– Par Frédérique Mazerolle –
Je suis née à Caraquet, au Nouveau-Brunswick. « La capitale nationale de l’Acadie », comme le panneau d’accueil l’indique. Une Acadienne pur-sang. Dès mon jeune âge, on m’a appris qu’il fallait célébrer cet héritage pour lequel mes ancêtres s’étaient battus de peine et de misère contre le Grand méchant anglophone. Mes souvenirs du 15 août se traduisent par beaucoup de bruits, de visages peinturés aux couleurs de ma patrie, de chandails « Bec moi, chu acadien(ne)! » et de rues remplies de gens proclamant haut et fort leur amour de l’Acadie. Seulement, je compris plus tard que la majorité d’entre eux voyaient tout simplement cette fête nationale comme une autre excuse pour prendre un verre (ou une bouteille) de trop.
À l’école, c’était encore la même histoire. Dès le primaire, nous connaissions tous l’histoire d’Évangéline et Gabriel, nos Roméo et Juliette acadiens, victimes du Grand Dérangement de 1755. Nous connaissions tous Louis-J. Robichaud, militant acadien, pour qui nous devions être reconnaissants, car c’est lui qui a fait en sorte que nous pouvions être éduqués en français. Nous connaissions tous les mots de la chanson « Réveille » de Zachary Richard, musicien cajun, qui nous rappelait les injustices et les exploits des héros acadiens. L’héritage acadien a été ancré dans nos têtes, que nous le voulions ou non.
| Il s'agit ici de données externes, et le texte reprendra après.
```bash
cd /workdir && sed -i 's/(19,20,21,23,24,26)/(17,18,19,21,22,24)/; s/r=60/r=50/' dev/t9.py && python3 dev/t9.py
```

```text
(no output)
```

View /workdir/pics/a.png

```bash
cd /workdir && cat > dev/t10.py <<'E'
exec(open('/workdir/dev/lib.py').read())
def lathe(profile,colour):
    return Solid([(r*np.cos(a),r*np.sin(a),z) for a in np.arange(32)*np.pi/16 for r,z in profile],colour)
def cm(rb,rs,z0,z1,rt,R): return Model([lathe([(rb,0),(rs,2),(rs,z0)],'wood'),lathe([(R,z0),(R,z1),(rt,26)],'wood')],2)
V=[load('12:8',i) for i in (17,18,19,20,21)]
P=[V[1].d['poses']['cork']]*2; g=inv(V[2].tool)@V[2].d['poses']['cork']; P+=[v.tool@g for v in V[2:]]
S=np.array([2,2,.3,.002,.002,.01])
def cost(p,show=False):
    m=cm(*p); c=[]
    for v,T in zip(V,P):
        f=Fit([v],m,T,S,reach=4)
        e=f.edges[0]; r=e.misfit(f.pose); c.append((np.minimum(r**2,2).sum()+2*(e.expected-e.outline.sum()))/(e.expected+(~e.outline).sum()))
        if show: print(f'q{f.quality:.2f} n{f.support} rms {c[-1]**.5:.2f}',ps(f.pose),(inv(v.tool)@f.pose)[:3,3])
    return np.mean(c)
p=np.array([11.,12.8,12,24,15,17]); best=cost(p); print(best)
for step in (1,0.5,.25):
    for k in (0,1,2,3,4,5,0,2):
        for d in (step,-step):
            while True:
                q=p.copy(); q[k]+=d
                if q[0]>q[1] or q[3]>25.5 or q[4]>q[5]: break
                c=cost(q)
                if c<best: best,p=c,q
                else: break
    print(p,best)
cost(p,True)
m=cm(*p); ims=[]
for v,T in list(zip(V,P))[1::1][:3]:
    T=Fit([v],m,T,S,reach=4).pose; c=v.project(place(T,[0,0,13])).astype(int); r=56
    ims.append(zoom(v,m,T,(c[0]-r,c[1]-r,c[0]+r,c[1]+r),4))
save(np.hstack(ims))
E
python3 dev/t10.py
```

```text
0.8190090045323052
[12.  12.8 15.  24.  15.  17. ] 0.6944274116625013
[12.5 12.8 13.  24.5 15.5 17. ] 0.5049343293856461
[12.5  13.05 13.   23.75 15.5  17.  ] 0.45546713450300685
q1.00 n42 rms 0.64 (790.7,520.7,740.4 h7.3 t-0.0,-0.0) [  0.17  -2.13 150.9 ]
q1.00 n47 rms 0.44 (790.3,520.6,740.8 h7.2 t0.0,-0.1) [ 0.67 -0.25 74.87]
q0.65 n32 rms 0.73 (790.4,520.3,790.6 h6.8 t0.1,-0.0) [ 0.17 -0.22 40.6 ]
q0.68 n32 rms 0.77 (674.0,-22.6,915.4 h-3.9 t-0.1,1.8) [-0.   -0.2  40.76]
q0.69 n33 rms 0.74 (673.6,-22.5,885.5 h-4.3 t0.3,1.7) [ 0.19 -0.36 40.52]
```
Ayant habité à la fois dans le nord et dans le sud du Nouveau-Brunswick, il va sans dire que la réalité acadienne n’est pas la même partout. Au contraire, les Acadiens du sud de la province sont confrontés à une dualité linguistique plus prononcée qu’au nord. Bref, il n’était pas rare d’entendre des élèves parler le chiac ou même exclusivement l’anglais dans les corridors. Ils étaient cependant vite réprimandés par les enseignants, craignant l’assimilation linguistique contre laquelle bien d’autres s’étaient battus avant nous.
Avant de terminer mon secondaire, j’ai eu la chance de faire un stage dans un journal de ma région, l’Étoile. Comme premier texte, on m’avait offert d’écrire un texte subjectif sur le sujet de mon choix. Sans même y penser, je me suis assise devant mon ordinateur et j’ai transcrit ma frustration concernant les difficultés en français chez les élèves de mon école secondaire. Le texte fut publié la semaine suivante. Les commentaires ont été mixtes et par moment, désagréables. Ma frustration envers mon héritage linguistique n’a fait que grandir. Je voulais tout simplement pratiquer mon français dit standard et sortir de ma peau d’Acadienne.
Avant mon déménagement à Ottawa, on m’avait promis « des Acadiens en masse », ce que je voyais comme une couverture de sécurité, alors que j’ai plutôt eu droit à des anglophones unilingues, des étudiants en immersion française et à quelques exceptions des compagnons québécois et franco-ontariens. L’Acadie est partout, mais où était-elle à ce moment-là? C’est dès lors que j’ai compris l’envers de la médaille.
Sans renier le fait qu’il est important d’avoir une bonne maîtrise du français standard, j’ai également pris conscience de l’importance de mon héritage. Mon accent, que les gens remarquent dès mes premières phrases, fait partie de mon identité. Comment pourrais-je renier mon identité?
Il est évident que mon opinion de la francophonie change constamment. Elle va continuer de changer. Elle sera teintée par les gens que je vais rencontrer, par les médias, par mon Acadie. Cependant, une chose est certaine : on peut sortir l’Acadienne de l’Acadie, mais on ne peut pas sortir l’Acadie de l’Acadienne.